Benko ironizou Skaf por causa da resposta: “Acho que o senhor ainda vive na época de João Goulart, em que nós votávamos para vice-presidente”. Benko, aliás, teve um dos melhores desempenhos. Com respostas claras e objetivas, criticou a margem de lucro dos acionistas da Sabesp quando o tema foi a crise hídrica do Sistema Cantareira e associou a sua imagem à da presidenciável do PSB, Marina Silva. Mas também protagonizou a defesa de propostas pouco convencionais, como a defesa da fitoterapia, massoterapia e o uso de ervas medicinais no SUS.

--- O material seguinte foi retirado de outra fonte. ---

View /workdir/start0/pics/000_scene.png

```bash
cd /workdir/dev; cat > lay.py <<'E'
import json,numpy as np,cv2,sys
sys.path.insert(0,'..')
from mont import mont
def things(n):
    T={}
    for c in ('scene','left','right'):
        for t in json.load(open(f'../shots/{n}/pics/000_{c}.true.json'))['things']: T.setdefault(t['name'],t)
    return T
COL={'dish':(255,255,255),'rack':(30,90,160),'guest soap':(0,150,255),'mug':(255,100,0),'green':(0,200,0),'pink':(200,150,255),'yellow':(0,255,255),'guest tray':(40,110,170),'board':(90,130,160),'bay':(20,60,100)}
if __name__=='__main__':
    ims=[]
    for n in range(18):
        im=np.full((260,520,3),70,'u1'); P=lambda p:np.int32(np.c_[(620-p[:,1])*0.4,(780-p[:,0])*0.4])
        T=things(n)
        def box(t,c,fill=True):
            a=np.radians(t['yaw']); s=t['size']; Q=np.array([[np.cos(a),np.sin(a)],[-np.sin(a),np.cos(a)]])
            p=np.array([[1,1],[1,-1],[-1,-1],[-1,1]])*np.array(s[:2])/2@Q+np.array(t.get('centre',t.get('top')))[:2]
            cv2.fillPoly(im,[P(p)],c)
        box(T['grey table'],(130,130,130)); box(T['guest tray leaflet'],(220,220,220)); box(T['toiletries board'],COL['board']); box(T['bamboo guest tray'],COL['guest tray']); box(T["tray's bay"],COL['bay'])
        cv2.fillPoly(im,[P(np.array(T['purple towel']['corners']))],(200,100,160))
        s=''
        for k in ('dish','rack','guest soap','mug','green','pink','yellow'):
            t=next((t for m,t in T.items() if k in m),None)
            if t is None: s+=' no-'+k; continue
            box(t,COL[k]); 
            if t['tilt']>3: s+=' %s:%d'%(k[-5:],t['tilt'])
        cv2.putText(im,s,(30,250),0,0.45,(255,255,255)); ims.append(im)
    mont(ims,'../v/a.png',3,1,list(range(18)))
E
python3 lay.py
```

Padilha também teve de responder a uma pergunta desconfortável sobre os líderes petistas presos após o julgamento do mensalão, feita por Gilberto Natalini (PV), que classificou a corrupção como “uma praga que mina a democracia”. Padilha não fez críticas aos correligionários condenados. “Sempre tive uma postura de combate ao malfeito, sou ficha limpa”, afirmou. “Quero criar uma Controladoria Geral permanente em São Paulo, como a Controladoria Geral da União. Terei uma postura diferente governo de São Paulo, que conviveu com o escândalo o trem e do metrô durante 20 anos.”